Bill Clinton’s “My Life”:
A Retrospective on Presidential Politics, Power, Family & Infidelity.
A Psychologist's Perspective.
Does Bill Clinton share intimate details about his infidelity in his
ultra-hyped, brand-new book, “My Life”? Opinions differ, though
the majority are intrigued by what he does have to say. One thing is undeniable
from all the present media coverage -- the release of “My Life”
is an event as newsworthy as the John Kerry/George Bush election or the
Google IPO. That the public has a fascination with adultery, infidelity,
sex and celebrity is obvious; headlines chronicle the escapades of Kobe
Bryant, Paris Hilton, Michael Jackson, and Jennifer Lopez, and these stories
have sold many a paper.
Dr. Allison Conner was asked recently by CNN to comment on Clinton’s
presidential infidelities in context of his high profile and influential
position. "People who achieve powerful, high visibility positions
in business, entertainment and government have particular personality
profiles and are also presented with temptation more frequently than the
rest of the population,” states Dr. Allison Conner, a New York cognitive-behavioral
psychologist. “All the attention is very intoxicating, and may lead
to lapses in judgment.” Clinton has stated that he cheated because
“he could” and that it was a “terrible moral error.”
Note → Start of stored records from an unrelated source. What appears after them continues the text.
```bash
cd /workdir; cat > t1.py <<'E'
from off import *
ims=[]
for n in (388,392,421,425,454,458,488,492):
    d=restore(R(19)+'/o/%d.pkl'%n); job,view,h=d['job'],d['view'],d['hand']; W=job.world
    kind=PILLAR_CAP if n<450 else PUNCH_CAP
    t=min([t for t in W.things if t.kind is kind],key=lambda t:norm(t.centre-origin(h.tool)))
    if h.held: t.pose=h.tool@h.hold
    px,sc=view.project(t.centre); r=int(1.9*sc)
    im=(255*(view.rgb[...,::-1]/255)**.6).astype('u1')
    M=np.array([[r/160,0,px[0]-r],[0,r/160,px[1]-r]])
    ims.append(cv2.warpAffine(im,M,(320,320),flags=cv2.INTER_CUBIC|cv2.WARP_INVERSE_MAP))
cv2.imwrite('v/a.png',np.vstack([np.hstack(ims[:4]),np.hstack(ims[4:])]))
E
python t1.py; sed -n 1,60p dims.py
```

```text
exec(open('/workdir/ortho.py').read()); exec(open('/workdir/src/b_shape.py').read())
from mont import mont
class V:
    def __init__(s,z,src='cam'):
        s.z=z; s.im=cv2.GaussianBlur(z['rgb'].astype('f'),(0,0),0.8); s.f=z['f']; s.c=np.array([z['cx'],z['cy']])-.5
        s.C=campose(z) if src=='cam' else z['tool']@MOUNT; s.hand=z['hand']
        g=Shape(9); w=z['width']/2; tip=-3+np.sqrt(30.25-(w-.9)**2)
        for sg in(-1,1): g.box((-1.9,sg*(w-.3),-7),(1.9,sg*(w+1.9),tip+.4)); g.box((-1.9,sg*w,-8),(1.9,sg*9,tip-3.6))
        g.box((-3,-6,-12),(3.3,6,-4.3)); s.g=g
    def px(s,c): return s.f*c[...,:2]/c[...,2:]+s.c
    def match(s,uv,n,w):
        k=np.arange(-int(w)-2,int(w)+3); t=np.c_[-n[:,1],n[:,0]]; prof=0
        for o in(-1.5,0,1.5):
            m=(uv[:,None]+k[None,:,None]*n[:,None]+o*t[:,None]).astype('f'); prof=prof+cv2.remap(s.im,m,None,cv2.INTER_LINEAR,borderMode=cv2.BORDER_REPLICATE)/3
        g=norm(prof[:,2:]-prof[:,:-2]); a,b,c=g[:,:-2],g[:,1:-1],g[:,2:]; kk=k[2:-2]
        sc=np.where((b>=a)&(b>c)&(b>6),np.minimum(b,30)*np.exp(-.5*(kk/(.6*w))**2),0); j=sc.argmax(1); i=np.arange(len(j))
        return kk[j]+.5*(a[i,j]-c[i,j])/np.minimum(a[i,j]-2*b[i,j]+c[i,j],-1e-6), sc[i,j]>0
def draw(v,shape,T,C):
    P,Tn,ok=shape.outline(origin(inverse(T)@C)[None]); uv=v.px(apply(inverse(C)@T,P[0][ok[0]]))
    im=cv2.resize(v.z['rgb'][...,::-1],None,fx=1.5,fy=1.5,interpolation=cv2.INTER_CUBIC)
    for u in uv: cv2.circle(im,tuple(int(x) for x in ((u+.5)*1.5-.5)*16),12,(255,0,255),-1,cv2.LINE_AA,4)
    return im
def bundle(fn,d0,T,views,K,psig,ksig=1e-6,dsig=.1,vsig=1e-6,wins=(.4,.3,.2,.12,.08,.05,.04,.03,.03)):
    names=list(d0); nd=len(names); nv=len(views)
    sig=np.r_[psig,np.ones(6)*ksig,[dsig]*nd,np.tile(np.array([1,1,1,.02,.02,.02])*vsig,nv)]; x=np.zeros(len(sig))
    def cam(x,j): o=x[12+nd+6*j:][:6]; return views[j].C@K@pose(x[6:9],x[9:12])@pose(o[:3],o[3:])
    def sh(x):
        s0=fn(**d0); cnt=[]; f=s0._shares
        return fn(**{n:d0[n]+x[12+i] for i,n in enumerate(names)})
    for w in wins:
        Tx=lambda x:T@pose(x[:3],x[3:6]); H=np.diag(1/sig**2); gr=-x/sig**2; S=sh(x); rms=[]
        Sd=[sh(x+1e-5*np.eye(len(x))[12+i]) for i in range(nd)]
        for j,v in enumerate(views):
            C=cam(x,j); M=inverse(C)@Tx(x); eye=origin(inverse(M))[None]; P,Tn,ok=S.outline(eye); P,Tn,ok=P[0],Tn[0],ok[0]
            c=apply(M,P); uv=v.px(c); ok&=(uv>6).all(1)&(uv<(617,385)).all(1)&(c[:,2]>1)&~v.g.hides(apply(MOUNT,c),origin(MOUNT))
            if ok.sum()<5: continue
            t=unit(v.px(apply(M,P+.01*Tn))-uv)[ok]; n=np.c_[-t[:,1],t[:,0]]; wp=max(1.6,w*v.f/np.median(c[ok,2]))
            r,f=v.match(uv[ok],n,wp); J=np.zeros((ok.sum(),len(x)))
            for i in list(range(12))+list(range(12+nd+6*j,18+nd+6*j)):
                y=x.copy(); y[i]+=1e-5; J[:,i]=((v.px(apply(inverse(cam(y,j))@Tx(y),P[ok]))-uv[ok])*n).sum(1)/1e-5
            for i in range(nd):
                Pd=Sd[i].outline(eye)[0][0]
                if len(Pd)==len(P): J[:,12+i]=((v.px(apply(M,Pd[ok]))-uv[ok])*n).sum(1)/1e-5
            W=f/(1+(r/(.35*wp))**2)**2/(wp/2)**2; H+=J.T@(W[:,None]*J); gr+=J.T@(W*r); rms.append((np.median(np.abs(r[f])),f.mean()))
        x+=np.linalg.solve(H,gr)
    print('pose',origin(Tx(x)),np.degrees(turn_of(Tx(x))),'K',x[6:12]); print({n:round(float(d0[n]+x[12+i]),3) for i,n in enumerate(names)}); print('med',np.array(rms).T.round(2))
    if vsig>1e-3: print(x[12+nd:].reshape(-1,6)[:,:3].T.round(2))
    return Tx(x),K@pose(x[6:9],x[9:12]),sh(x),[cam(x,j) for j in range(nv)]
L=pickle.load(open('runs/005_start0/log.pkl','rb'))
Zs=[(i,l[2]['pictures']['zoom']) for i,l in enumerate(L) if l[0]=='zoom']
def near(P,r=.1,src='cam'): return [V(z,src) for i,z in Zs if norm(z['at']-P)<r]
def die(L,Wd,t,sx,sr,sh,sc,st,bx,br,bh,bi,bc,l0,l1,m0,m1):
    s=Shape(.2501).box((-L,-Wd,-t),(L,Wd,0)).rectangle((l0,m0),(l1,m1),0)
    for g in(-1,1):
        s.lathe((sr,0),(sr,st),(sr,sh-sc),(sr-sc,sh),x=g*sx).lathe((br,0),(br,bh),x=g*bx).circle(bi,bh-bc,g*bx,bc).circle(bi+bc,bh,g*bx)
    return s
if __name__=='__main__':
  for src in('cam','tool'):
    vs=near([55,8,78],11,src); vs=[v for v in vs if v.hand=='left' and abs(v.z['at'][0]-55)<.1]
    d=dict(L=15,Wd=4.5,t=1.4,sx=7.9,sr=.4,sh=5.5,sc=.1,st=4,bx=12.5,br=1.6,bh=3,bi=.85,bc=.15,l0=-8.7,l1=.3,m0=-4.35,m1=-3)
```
During recent interviews, Clinton shared that he and Hillary have engaged
in intensive one-day-a-week couples counseling for a year, which played
a vital role in the recovery of their marriage. Millions of Americans
are also looking to save or improve their marriages, as evidenced by the
sale of millions of copies of Dr. Phil’s Relationship Rescue book
series. Dr. Conner’s “Top-10 Relationship Wreakers”
is a popular article with Internet surfers, receiving thousands of visits
to date (available for free at http://www.cta-ny.com/top-ten-relationship-wreckers.php).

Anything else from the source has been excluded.